29 Aralık 2015 Salı

Lozan: " Dilediği bir dili kullanma ..."

00:01 | 01 Aralık 2005

Semih İDİZ

Lozan tartışmasında uzman görüşü

http://turkey.nlembassy.org/news/2013/10/90th-anniversary-of-the-lausanne-peace-treaty.html
"Lozan Barış Antlaşması'nın en çok tartışılan hükümlerinin [Kesim III (mad. 37-45)] objektif olarak ve Lozan Barış Konferansı Tutanaklarının ışığında değerlendirilmesinde ve yorumlanmasında yarar bulunmaktadır.Çok önemli bir husus antlaşmanın 44'üncü maddesinin birinci cümlesidir. ['Türkiye, bu kesimin bundan önceki maddelerindeki hükümlerin, Türkiye'nin Müslüman olmayan azınlıklarıyla ilgili olduğu ölçüde, uluslararası nitelikte yükümler meydana getirmelerini ve Milletler Cemiyeti'nin güvencesi altına konulmalarını kabul eder...'.] 

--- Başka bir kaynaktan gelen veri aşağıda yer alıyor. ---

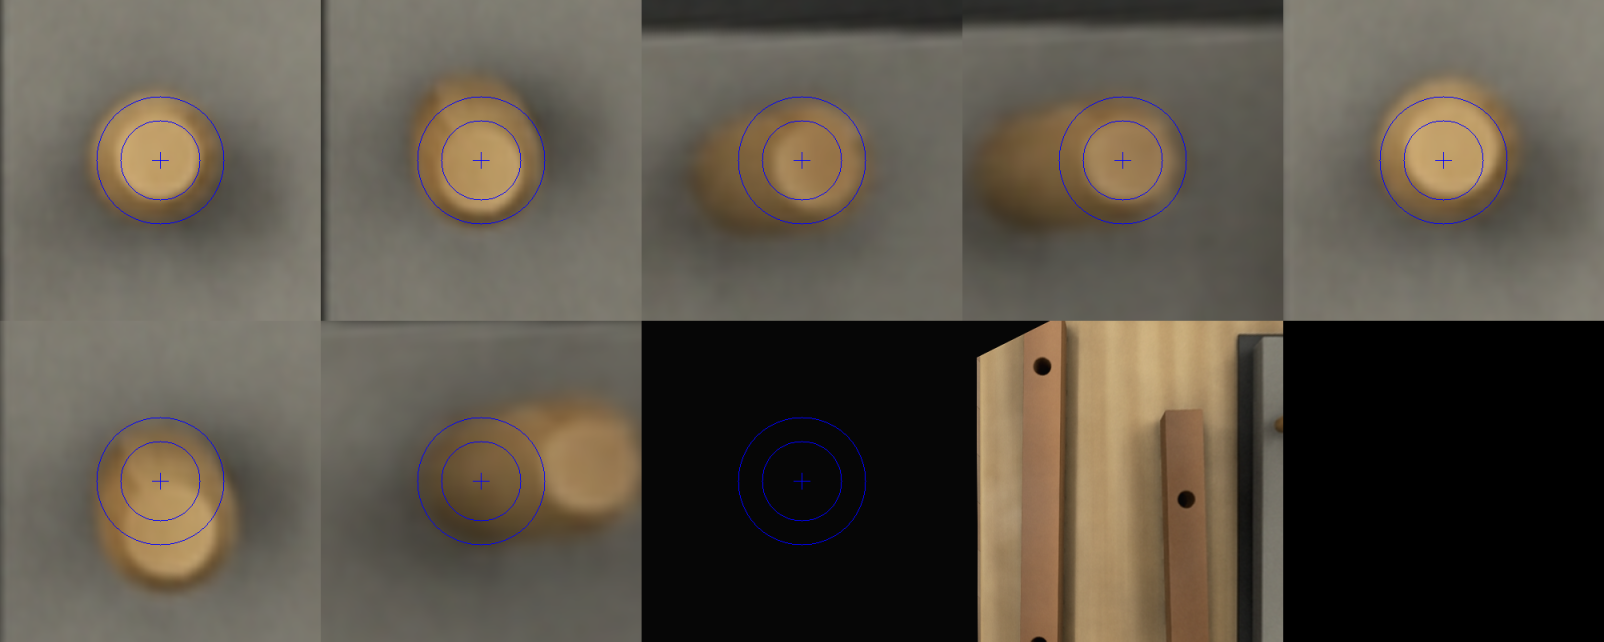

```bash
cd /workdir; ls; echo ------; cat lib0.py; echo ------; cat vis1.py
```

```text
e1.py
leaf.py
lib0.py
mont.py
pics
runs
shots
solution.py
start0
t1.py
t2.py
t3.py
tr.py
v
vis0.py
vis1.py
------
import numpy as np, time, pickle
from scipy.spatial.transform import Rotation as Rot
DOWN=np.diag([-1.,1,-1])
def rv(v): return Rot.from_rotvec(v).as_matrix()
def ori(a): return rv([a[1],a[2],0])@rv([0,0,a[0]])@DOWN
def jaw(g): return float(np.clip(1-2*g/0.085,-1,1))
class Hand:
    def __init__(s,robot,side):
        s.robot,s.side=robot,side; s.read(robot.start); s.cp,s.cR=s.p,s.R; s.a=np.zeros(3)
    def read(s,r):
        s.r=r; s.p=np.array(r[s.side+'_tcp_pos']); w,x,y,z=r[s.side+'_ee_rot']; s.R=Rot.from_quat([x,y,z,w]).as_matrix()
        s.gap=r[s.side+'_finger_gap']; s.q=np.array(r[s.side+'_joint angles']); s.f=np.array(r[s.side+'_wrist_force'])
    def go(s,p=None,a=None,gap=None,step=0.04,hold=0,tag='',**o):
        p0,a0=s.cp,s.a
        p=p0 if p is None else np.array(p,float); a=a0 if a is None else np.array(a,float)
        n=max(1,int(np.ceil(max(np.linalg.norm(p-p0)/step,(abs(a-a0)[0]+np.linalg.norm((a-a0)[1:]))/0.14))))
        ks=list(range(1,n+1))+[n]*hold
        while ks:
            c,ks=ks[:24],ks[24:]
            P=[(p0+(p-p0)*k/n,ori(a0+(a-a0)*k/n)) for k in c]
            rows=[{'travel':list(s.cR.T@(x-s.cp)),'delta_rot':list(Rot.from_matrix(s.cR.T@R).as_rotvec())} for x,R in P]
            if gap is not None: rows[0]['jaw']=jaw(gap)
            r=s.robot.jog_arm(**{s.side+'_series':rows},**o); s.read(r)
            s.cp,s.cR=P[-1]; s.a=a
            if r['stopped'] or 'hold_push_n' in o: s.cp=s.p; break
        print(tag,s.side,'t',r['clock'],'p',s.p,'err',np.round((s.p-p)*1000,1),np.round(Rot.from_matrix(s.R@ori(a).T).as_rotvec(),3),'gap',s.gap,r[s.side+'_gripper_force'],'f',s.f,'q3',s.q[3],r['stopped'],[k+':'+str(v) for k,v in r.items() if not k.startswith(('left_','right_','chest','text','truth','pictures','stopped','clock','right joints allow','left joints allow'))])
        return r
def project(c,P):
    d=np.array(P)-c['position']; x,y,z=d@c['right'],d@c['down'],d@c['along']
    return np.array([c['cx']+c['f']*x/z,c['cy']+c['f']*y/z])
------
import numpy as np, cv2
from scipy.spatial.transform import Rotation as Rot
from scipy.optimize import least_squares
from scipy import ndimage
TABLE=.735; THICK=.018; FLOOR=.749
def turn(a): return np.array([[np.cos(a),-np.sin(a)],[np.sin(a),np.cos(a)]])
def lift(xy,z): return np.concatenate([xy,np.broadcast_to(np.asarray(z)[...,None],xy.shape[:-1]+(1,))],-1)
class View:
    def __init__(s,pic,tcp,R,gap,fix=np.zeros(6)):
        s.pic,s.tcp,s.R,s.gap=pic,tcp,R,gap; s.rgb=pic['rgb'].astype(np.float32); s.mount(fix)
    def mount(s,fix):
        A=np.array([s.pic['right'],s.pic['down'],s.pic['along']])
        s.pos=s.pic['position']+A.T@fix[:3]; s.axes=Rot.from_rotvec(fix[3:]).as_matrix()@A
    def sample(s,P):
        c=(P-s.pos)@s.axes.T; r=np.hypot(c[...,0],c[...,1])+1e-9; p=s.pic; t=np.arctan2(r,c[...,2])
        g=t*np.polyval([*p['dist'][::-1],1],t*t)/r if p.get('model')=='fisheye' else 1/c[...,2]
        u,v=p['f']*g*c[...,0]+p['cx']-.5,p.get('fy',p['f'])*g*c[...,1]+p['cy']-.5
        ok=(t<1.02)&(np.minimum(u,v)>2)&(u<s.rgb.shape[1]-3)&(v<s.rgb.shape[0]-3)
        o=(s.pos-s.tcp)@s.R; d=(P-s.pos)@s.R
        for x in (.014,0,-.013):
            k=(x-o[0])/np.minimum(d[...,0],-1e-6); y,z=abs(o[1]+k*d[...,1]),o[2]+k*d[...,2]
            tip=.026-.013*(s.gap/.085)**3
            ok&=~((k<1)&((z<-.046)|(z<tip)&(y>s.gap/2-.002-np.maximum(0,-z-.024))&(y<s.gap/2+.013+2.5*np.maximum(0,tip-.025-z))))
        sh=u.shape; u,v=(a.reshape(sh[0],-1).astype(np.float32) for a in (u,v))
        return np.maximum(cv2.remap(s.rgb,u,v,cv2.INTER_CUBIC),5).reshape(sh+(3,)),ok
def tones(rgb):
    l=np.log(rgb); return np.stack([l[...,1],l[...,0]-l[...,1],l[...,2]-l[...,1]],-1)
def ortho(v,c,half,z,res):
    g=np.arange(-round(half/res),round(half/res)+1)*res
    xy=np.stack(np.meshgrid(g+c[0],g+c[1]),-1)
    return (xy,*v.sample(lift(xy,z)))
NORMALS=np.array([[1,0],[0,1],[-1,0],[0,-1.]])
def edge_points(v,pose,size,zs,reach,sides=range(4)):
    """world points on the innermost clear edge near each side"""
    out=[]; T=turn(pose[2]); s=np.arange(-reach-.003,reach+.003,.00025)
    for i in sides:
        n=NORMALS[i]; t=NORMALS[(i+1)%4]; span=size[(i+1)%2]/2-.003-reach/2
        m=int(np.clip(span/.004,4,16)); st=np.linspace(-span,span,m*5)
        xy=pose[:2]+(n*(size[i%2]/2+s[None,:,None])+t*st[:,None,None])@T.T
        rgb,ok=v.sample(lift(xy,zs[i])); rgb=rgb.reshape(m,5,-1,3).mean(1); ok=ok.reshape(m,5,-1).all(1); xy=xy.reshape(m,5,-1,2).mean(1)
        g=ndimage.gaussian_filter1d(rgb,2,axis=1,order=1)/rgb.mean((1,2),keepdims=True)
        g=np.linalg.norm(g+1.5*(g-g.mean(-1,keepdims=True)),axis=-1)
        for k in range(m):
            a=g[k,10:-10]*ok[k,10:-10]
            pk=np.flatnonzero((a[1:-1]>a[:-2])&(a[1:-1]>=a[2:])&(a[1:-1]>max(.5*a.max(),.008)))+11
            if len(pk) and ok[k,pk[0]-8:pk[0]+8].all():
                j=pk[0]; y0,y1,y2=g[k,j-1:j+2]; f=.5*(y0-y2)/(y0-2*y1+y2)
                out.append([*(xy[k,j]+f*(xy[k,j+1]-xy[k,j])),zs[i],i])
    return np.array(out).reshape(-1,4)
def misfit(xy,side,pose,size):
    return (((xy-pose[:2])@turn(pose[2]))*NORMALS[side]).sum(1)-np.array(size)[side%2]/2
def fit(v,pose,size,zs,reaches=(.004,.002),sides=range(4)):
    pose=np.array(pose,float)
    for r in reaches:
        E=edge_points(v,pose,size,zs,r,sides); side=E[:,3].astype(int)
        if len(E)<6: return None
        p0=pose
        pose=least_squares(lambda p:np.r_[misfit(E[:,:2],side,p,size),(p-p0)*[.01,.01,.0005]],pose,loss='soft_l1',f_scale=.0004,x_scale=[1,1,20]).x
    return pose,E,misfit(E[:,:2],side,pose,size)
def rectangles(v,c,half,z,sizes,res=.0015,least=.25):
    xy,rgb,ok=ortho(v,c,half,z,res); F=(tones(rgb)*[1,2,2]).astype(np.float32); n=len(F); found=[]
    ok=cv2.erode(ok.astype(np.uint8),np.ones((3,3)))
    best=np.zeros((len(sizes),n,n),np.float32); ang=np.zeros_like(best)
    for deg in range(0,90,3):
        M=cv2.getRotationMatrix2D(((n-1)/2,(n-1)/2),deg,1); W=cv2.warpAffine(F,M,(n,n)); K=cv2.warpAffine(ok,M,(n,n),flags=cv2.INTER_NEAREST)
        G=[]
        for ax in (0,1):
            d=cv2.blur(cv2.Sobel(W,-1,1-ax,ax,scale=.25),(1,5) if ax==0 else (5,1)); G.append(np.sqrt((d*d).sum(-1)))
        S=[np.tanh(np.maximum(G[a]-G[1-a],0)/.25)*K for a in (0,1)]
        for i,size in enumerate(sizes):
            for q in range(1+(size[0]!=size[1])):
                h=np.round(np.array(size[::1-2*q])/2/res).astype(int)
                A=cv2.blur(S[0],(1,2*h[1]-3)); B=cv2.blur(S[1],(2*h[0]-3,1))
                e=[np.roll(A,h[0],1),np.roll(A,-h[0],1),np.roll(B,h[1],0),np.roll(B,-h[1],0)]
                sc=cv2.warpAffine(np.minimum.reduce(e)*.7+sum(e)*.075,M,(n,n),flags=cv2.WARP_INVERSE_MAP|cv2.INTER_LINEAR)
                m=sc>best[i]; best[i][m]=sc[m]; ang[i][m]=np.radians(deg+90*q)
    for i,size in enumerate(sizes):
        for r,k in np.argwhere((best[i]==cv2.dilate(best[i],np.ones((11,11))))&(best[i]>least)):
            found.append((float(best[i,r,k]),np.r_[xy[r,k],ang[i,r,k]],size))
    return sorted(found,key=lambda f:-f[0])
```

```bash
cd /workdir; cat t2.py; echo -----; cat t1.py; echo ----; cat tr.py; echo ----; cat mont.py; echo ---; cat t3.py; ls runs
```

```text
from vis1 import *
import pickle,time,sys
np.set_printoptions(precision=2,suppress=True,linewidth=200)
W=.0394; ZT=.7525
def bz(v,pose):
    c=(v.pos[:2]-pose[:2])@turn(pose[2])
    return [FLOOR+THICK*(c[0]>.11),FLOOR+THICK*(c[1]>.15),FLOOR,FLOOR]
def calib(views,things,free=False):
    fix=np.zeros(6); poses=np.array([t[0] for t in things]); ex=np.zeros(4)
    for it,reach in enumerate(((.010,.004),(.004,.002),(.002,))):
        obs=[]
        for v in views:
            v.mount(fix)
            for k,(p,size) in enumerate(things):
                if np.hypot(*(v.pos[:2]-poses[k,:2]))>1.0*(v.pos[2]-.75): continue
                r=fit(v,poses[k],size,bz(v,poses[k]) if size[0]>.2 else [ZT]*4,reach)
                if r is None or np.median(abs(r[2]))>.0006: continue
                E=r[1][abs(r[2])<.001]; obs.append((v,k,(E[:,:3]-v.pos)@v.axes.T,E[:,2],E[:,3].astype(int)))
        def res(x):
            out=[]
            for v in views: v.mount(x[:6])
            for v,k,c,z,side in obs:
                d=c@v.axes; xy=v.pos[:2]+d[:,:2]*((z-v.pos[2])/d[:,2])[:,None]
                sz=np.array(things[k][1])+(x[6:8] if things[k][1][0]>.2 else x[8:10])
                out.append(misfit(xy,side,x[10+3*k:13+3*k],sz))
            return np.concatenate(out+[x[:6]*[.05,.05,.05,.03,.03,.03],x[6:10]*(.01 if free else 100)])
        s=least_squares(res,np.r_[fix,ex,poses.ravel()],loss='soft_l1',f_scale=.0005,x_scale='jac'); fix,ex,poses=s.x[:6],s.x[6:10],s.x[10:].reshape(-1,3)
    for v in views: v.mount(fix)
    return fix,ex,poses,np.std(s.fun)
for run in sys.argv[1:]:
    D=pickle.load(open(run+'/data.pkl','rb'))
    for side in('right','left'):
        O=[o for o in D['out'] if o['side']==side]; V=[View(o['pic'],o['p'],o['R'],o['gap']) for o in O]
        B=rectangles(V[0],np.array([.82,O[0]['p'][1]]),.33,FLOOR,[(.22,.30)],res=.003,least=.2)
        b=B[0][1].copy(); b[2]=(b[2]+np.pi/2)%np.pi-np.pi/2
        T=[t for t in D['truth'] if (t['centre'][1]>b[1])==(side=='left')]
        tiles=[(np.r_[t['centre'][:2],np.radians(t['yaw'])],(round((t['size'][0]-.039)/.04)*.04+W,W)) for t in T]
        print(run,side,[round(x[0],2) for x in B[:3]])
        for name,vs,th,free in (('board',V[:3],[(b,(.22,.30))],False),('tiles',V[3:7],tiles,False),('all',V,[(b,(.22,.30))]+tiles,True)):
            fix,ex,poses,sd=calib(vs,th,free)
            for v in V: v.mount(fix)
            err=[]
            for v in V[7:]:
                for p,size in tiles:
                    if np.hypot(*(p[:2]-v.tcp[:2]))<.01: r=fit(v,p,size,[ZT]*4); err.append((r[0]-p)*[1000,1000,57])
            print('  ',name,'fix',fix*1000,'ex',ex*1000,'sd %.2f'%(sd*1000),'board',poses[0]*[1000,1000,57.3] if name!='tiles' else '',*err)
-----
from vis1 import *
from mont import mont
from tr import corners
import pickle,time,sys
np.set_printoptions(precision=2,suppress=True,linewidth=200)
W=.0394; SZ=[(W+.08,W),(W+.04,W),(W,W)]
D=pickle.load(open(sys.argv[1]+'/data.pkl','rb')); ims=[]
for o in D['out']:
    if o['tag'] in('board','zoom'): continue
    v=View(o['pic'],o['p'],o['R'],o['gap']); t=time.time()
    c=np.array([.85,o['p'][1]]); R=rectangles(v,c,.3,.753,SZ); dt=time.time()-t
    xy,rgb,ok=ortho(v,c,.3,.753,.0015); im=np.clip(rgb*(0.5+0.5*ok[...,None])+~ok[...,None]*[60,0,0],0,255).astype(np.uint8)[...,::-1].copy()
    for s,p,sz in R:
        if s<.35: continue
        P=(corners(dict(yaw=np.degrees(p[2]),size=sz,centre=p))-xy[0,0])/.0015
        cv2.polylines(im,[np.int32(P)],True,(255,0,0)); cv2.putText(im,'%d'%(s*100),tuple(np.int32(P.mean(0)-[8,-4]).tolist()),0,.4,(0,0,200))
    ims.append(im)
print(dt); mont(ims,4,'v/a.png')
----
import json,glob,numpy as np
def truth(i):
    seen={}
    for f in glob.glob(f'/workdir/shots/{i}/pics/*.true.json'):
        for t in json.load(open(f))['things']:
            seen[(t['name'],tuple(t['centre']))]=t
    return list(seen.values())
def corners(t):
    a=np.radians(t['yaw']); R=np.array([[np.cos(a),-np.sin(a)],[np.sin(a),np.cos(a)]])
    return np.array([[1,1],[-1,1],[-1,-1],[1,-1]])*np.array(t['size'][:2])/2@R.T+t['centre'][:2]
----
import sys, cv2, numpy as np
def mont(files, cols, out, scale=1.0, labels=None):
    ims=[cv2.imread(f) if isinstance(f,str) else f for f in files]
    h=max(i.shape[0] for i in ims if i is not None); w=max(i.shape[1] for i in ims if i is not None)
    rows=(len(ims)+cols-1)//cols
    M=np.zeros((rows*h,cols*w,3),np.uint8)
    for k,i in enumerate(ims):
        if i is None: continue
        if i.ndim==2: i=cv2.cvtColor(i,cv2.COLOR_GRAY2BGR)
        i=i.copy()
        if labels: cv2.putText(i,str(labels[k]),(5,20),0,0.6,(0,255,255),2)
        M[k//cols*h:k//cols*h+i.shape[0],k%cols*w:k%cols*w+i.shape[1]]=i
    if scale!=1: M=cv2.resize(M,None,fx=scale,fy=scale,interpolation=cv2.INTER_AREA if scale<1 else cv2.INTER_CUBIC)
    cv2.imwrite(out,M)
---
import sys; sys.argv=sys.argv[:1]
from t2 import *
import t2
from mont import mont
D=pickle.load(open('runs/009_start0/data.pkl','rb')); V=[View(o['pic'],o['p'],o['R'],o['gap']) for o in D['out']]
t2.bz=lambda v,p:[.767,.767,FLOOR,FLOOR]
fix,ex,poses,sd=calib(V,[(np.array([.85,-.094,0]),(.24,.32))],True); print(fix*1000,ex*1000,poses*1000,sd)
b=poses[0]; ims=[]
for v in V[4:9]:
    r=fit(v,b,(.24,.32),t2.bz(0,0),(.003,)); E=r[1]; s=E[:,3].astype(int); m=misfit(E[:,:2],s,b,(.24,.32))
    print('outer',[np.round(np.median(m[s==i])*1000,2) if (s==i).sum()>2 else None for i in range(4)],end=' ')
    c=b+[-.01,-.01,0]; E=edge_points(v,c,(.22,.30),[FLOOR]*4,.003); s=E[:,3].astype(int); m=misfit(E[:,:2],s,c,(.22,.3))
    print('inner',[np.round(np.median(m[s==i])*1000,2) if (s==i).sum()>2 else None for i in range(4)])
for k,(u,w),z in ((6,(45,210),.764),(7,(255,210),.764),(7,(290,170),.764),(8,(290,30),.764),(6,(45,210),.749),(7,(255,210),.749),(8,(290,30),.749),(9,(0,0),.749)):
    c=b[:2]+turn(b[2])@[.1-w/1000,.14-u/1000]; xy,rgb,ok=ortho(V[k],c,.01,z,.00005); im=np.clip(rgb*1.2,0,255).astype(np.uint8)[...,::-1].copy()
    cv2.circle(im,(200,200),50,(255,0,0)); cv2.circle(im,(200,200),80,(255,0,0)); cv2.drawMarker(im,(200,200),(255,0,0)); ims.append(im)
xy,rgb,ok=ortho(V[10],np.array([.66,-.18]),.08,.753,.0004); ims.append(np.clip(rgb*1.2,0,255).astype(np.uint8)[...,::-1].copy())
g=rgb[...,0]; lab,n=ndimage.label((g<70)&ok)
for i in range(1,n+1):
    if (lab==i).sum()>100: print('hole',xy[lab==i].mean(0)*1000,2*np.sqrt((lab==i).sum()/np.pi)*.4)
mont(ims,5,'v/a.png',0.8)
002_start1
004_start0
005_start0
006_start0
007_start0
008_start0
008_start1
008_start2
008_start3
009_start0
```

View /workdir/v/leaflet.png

Lozan ile ilgili son yazıma aldığım tepkiler üzerine Bilkent Üniversitesi'nden konunun uzmanı Prof. Dr. Yüksel İnan'ı aradım. Kendisi de sağ olsun bizi kırmayıp şu bilgileri sundu: 
Kanımca bu hüküm ülkemizde yaşayan Rum, Ermeni ve Yahudi kökenli vatandaşlarımızı kapsamaktadır ve esasen bu husus, en sonunda, Lord Curzon (İngiliz) tarafından da Lozan Barış Konferansı sırasında ifade edilmiştir. Türkiye'nin, ülkemizdeki azınlıkları yalnızca 'Müslüman olmayan' vatandaşlarımızla sınırlı tutması yönündeki görüşü, Lozan Barış Antlaşması hükümleri, mad. 42 ve Lozan görüşmelerine uygundur. Öte yandan, en fazla tartışılan hususlardan biri, Lozan Barış Antlaşması mad. 37 kapsamında da açıkça yer alan, mad. 39/4 ['Herhangi bir Türk uyruğun, gerek özel gerekse ticari ilişkilerinde, din, basın, ya da her çeşit yayın konularıyla açık toplantılarında, dilediği bir dili kullanmasına karşı hiçbir kısıtlama konulmayacaktır.'] hükmüdür. Lord Curzon da ifade etti Azınlıklar Alt Komisyonu'nun 18 Aralık 1922 tarihli oturumunda, Müttefik devletler temsilcileri 'Azınlıkların Korunması'na yönelik 15 Aralık 1922 tarihli bir tasarıyı Komisyon'a sunmuşlardı. Türk Temsil Heyeti de bu tasarıya 18 Aralık 1922'de bir karşı tasarıyla cevap vermiş ve sonuçta, Türk tasarısının mad. III/4 ve 5 hükümleri, Lozan Barış Antlaşması'nın mad. 39/4 ve 5 hükümlerini oluşturmuştur. 
Bu husus, Müttefik devletler adına 'Türkiye'ye verilmiş tavizler' olarak değerlendirilmiştir. Çünkü, Batılılar, konferans süresince, Türkiye'de yaşayan ve Türk kökeninden olmayan kişileri de (Kürt, Çerkez, Arap gibi) Türkiye'ye azınlık olarak kabul ettirebilme çabası içinde bulunmuşlardır. 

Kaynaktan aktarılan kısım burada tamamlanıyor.